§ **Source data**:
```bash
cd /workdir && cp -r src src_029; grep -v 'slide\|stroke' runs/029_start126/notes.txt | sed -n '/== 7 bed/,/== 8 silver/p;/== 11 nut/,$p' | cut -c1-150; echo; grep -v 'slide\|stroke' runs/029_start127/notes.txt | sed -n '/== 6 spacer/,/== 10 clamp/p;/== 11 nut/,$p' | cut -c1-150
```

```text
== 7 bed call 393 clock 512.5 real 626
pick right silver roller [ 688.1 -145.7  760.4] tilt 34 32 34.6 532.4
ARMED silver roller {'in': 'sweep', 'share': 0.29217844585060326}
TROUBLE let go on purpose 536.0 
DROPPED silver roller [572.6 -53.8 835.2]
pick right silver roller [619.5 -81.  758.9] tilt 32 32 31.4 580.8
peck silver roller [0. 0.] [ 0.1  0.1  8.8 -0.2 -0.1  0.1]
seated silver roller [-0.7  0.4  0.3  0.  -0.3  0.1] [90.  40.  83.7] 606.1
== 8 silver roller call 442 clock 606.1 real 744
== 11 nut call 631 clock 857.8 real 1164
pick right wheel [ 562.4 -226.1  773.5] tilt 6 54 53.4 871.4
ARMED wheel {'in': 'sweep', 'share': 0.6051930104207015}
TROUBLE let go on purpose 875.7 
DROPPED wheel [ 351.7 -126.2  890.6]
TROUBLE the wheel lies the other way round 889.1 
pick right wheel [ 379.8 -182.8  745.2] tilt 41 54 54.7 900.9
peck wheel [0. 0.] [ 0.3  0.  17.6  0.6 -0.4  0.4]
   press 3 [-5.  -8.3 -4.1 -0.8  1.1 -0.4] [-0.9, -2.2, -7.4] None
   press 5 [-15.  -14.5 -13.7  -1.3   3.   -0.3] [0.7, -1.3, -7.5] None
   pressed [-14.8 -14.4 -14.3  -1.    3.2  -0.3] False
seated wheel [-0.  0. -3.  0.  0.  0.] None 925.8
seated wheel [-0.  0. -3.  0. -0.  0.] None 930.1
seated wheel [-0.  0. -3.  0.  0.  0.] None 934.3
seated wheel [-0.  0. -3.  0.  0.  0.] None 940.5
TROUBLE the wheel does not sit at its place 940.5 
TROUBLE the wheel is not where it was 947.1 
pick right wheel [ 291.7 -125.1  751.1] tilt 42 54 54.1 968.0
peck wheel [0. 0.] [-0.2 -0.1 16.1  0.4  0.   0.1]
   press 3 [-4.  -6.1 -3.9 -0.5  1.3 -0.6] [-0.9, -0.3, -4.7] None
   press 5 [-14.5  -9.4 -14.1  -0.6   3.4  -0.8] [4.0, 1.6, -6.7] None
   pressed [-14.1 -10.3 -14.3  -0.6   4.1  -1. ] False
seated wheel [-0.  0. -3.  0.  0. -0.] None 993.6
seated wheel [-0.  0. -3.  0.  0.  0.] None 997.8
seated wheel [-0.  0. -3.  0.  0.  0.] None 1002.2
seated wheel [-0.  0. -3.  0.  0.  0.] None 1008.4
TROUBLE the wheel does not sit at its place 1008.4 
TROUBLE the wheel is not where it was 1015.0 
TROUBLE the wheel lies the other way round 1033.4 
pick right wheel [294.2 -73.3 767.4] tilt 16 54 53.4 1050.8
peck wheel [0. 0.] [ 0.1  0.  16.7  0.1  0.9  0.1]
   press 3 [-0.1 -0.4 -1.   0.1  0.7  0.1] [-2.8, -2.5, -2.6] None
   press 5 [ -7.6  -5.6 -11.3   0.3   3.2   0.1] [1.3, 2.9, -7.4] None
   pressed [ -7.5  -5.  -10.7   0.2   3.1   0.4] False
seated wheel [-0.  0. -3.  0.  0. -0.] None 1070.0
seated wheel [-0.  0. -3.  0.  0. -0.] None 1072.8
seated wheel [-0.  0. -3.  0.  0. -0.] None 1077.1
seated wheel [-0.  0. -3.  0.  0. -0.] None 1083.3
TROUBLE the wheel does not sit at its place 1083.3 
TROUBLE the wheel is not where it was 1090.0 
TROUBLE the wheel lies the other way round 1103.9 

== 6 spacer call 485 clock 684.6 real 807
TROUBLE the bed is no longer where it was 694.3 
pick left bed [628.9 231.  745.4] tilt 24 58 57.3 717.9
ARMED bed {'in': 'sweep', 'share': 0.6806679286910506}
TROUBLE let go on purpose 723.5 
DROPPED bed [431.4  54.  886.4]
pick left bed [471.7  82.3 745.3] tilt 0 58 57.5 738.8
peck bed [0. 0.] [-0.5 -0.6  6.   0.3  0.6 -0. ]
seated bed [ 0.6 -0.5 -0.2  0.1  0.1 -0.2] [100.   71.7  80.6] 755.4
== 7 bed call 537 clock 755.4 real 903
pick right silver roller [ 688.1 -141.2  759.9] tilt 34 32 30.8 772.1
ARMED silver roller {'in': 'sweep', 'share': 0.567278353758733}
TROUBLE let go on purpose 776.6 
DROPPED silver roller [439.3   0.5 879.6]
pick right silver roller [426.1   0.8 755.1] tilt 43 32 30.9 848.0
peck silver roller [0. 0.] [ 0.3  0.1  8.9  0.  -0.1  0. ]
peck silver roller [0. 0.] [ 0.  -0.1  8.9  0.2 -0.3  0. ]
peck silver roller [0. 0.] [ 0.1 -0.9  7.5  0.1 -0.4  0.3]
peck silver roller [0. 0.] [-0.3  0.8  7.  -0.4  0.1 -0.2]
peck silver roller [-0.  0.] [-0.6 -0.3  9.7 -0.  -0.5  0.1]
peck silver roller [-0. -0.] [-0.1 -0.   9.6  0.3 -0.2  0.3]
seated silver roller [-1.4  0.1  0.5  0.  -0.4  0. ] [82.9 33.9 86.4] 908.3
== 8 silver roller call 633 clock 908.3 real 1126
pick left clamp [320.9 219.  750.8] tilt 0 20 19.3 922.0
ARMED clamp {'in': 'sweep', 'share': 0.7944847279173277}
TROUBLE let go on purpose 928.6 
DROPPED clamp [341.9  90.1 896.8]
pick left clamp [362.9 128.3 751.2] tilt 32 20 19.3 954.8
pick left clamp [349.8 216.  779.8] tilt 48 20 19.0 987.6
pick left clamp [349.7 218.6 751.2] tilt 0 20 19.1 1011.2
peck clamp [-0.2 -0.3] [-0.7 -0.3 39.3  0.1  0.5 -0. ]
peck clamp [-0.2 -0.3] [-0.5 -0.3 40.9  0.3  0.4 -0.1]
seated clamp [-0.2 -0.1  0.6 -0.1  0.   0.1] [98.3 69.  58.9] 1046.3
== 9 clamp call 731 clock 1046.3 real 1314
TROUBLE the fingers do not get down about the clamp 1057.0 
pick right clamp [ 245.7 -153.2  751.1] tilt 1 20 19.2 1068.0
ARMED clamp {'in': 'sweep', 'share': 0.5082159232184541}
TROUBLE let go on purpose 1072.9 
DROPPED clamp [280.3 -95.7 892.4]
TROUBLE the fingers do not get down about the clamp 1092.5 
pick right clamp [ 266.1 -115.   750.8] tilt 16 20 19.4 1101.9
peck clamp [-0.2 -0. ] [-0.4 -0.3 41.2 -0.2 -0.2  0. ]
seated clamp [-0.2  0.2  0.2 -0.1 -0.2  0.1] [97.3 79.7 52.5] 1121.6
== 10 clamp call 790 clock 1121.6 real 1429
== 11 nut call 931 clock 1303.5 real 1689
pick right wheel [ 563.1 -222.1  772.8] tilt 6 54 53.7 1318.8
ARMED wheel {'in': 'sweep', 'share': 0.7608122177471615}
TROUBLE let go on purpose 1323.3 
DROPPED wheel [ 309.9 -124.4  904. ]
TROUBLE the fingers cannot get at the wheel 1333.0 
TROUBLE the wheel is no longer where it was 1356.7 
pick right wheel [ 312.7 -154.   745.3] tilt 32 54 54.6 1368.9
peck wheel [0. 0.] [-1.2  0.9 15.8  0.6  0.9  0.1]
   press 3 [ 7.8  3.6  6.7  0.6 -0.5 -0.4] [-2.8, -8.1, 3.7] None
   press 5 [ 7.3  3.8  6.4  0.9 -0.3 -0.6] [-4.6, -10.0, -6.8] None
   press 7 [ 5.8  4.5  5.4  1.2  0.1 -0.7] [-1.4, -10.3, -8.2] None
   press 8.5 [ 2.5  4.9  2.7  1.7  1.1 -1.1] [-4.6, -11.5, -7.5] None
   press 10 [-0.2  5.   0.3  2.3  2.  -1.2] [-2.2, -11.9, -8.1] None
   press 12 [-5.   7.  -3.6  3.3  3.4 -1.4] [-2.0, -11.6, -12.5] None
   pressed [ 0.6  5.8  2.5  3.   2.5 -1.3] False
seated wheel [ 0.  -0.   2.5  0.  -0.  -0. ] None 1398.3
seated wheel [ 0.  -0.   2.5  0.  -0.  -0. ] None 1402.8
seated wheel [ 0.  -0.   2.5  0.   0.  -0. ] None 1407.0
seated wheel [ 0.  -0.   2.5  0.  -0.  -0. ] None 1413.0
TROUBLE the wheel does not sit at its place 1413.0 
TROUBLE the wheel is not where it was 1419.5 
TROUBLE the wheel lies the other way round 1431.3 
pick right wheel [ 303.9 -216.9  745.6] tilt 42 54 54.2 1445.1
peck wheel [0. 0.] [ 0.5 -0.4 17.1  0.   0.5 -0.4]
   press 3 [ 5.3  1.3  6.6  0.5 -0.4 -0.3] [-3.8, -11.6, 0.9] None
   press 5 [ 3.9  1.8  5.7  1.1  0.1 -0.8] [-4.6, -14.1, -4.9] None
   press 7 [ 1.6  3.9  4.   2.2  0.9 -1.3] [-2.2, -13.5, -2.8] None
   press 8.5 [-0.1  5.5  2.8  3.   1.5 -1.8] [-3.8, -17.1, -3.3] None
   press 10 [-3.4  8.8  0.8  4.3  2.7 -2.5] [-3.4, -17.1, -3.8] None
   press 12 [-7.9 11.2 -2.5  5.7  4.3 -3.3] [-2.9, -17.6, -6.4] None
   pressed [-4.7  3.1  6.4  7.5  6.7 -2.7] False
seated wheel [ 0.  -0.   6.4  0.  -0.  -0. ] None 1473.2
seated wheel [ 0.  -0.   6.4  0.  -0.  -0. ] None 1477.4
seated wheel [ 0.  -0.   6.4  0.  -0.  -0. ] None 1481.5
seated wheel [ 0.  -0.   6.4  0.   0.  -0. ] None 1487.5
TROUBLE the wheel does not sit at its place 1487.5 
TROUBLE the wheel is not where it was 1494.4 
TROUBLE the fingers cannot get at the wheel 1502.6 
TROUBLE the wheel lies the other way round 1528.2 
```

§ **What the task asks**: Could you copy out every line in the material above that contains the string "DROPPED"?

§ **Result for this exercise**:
DROPPED silver roller [572.6 -53.8 835.2]
DROPPED wheel [ 351.7 -126.2  890.6]
DROPPED bed [431.4  54.  886.4]
DROPPED silver roller [439.3   0.5 879.6]
DROPPED clamp [341.9  90.1 896.8]
DROPPED clamp [280.3 -95.7 892.4]
DROPPED wheel [ 309.9 -124.4  904. ]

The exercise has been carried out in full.